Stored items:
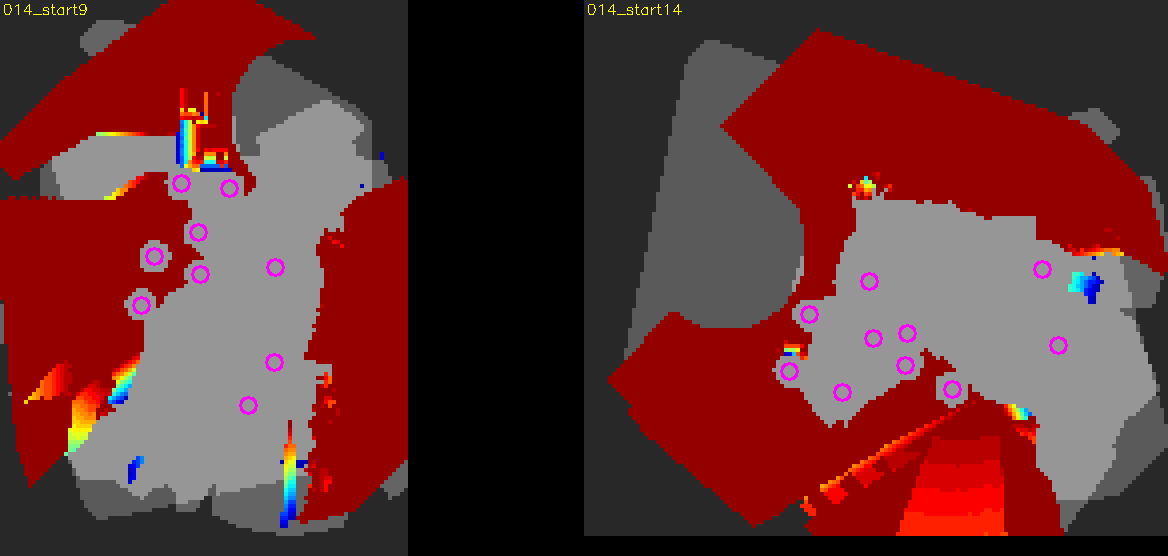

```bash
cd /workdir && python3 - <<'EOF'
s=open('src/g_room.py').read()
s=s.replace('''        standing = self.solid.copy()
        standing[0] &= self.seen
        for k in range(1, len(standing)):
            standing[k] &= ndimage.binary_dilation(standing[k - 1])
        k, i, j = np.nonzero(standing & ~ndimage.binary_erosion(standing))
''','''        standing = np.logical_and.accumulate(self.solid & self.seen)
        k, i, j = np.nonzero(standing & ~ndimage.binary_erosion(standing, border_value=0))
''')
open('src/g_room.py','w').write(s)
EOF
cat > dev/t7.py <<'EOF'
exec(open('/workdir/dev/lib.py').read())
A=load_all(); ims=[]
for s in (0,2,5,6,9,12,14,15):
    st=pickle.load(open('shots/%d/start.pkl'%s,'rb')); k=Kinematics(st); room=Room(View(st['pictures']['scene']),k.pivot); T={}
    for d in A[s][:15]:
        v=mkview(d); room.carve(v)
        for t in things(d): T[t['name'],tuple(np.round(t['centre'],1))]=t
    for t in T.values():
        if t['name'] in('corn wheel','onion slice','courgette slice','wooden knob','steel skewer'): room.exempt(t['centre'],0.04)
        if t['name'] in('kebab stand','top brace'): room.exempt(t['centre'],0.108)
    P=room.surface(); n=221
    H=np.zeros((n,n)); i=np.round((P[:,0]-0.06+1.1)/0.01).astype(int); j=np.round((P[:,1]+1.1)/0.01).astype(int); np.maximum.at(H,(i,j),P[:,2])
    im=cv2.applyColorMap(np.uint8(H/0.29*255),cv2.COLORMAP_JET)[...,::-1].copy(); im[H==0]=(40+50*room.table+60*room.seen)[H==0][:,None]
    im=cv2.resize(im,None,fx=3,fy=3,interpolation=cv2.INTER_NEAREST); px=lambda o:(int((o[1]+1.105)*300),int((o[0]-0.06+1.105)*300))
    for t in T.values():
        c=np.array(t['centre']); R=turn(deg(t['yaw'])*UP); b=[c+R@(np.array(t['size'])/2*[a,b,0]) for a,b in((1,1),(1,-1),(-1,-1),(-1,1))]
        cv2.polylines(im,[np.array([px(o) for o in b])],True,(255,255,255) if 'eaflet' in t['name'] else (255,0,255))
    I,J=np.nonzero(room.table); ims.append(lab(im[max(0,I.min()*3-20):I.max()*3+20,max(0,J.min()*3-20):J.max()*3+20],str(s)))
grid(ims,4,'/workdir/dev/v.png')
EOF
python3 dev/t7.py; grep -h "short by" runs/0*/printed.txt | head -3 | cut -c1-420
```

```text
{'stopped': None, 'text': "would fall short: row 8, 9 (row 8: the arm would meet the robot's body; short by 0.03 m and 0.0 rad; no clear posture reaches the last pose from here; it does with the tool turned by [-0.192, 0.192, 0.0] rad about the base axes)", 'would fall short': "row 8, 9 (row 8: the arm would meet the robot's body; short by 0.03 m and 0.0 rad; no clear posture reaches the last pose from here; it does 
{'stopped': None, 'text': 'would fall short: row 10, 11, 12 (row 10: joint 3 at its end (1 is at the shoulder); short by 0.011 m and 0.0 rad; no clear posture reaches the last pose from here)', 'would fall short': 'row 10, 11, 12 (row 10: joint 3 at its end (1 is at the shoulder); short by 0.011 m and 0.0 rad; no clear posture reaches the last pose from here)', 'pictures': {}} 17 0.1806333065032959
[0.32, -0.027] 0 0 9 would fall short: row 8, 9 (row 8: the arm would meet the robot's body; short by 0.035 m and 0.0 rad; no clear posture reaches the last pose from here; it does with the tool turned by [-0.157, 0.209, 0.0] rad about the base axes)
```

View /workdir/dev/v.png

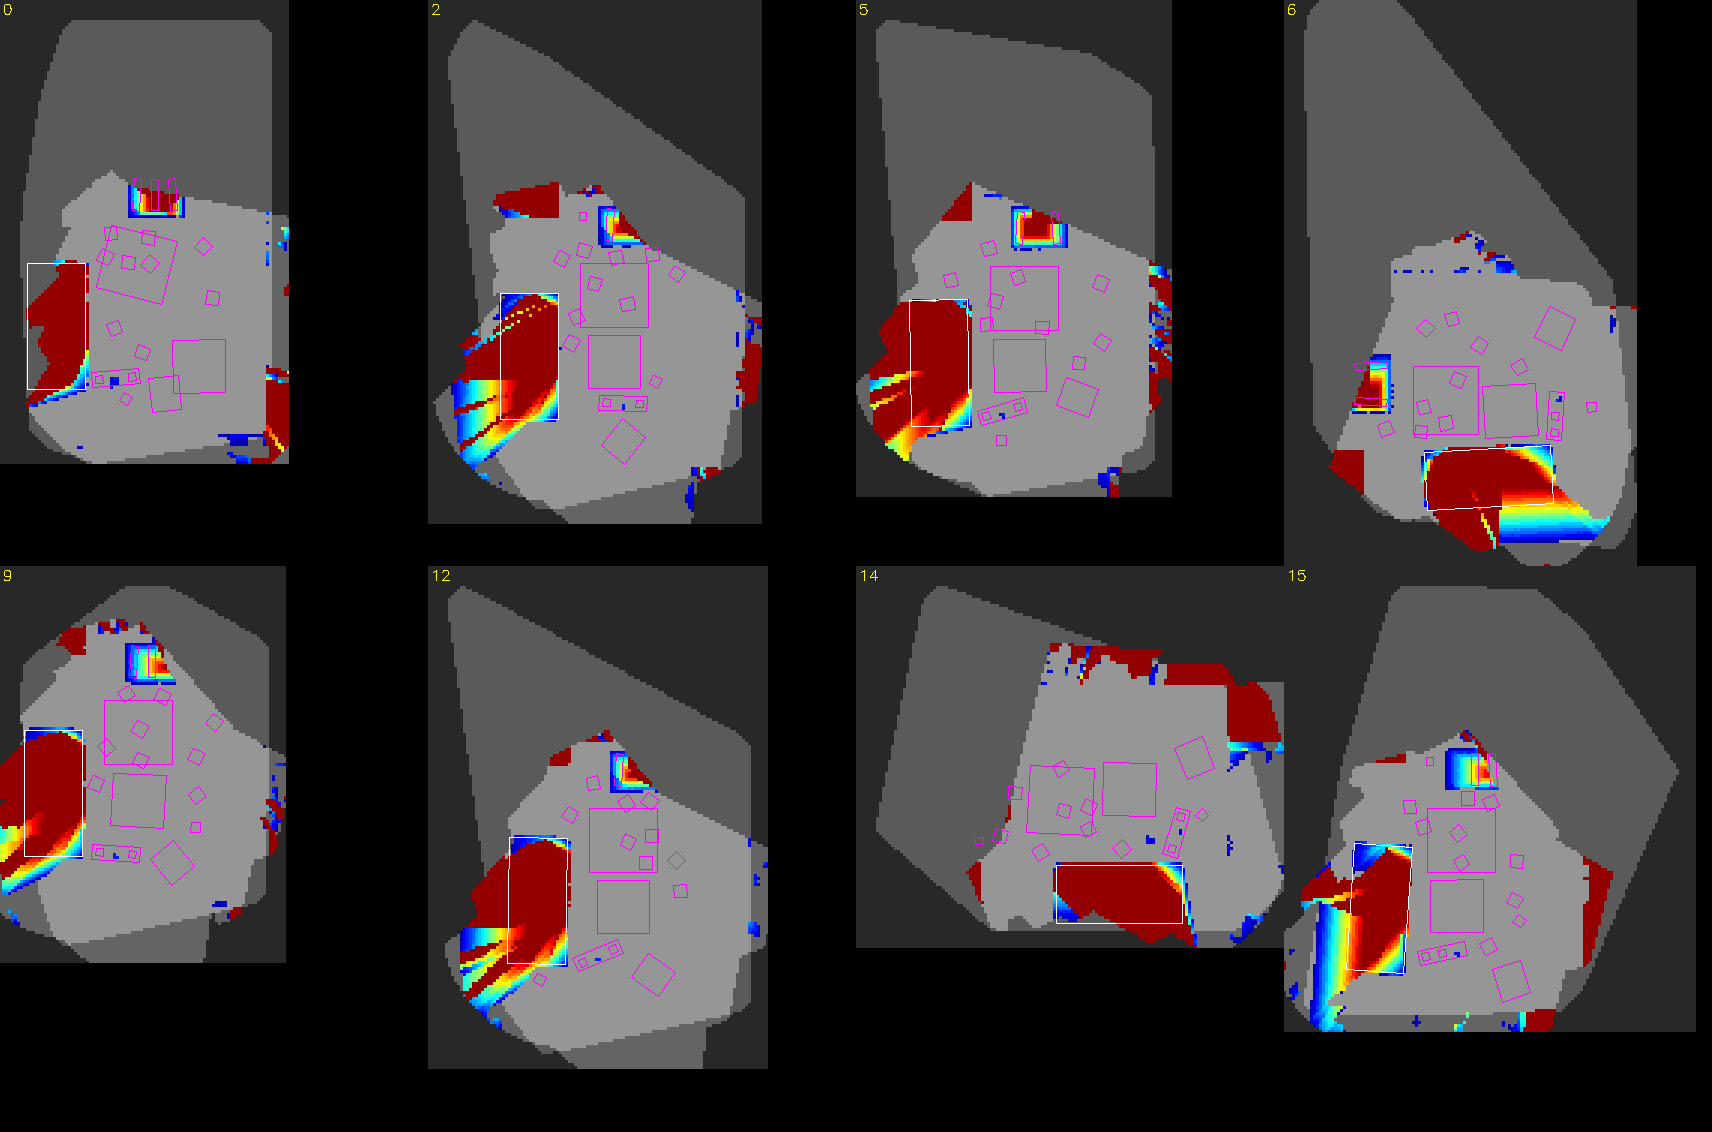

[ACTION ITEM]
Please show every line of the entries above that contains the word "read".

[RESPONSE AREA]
s=open('src/g_room.py').read()
exec(open('/workdir/dev/lib.py').read())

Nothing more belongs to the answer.